Mettere la semola in un largo piatto fondo e stenderla con le dita; versare al centro del piatto, poco alla volta, un bicchiere d'acqua tiepida in cui precedentemente sara' stato sciolto un pizzico di sale; lavorare quindi la semola con i polpastrelli, girandola e rigirandola fino a quando la semola si aggrega formando delle piccole palline.
Stendere sul piano da lavoro un telo e distribuirvi la preparazione di semola per farla asciugare, stendendola bene con le dita e sgranandola per evitare che si formino grumi.
Fare riposare per una notte, quindi trasferire la semola su una placca ed infornarla a 150° per circa un quarto d'ora, fino a quando cioe' la semola assumera' il classico colore dorato della pasta.
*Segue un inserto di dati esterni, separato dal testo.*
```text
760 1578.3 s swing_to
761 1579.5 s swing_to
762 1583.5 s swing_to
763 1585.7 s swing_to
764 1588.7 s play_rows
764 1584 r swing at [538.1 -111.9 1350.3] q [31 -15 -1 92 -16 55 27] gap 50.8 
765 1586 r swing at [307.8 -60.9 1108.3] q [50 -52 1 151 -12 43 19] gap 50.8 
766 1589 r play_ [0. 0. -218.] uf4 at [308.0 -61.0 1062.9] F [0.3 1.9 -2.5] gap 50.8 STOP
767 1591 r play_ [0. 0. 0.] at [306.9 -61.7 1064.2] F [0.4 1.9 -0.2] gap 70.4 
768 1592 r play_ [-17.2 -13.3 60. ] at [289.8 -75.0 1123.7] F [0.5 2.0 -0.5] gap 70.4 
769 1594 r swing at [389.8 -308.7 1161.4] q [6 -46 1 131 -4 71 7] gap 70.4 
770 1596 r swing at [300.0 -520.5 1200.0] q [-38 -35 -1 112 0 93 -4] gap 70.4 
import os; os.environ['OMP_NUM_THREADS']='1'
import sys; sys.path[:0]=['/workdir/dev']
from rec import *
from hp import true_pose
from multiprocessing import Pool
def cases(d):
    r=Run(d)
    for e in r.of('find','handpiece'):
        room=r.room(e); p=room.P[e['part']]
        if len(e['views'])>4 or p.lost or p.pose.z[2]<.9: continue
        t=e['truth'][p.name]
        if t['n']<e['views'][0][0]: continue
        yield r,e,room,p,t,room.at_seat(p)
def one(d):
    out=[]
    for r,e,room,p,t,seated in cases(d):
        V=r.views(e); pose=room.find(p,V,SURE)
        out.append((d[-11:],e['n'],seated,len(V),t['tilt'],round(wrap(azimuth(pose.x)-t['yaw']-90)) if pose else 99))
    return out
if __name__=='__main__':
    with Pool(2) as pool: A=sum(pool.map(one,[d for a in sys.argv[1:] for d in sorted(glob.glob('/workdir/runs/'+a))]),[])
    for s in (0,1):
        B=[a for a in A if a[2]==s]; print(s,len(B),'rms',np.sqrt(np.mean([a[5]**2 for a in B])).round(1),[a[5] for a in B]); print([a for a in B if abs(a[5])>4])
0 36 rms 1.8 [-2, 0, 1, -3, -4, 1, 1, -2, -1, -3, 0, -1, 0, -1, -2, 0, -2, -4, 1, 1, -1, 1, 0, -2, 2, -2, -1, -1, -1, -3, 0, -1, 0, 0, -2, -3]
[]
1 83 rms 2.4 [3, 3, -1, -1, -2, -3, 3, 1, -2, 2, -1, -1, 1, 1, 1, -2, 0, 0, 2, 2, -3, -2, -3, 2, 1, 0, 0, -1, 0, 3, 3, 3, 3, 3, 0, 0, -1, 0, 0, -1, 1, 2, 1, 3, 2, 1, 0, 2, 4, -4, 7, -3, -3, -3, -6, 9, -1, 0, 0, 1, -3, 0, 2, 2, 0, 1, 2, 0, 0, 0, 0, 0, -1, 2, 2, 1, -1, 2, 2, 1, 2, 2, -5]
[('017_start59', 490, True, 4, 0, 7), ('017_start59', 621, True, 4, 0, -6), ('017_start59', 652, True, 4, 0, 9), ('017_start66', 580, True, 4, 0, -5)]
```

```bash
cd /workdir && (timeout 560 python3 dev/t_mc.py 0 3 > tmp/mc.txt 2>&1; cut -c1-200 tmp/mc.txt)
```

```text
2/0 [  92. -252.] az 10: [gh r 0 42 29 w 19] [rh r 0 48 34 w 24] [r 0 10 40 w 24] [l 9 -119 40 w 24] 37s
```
Sfornare e lasciare raffreddare completamente prima di utilizzarla e condirla a proprio piacimento.
N.B.:
La
fregola ("fregula", "pistizone") e' una tipica preparazione
artigianale sarda che si puo' trovare anche gia' pronta nei negozi specializzati. E' una
pasta secca molto simile al cuscus originaria del Campidano, di Cagliari ed Oristano, fatta con semola di grano duro lavorata a mano fino ad ottenere piccole sfere irregolari e rustiche dal sapore del tutto caratteristico assunto con la naturale essiccazione e tostatura. Il termine deriva dal latino "frisare" (sminuzzare) e fregola, in lingua italiana, significa appunto piccolo frammento, briciola. Tipico piatto sardo e' la "
Fregola alle vongole".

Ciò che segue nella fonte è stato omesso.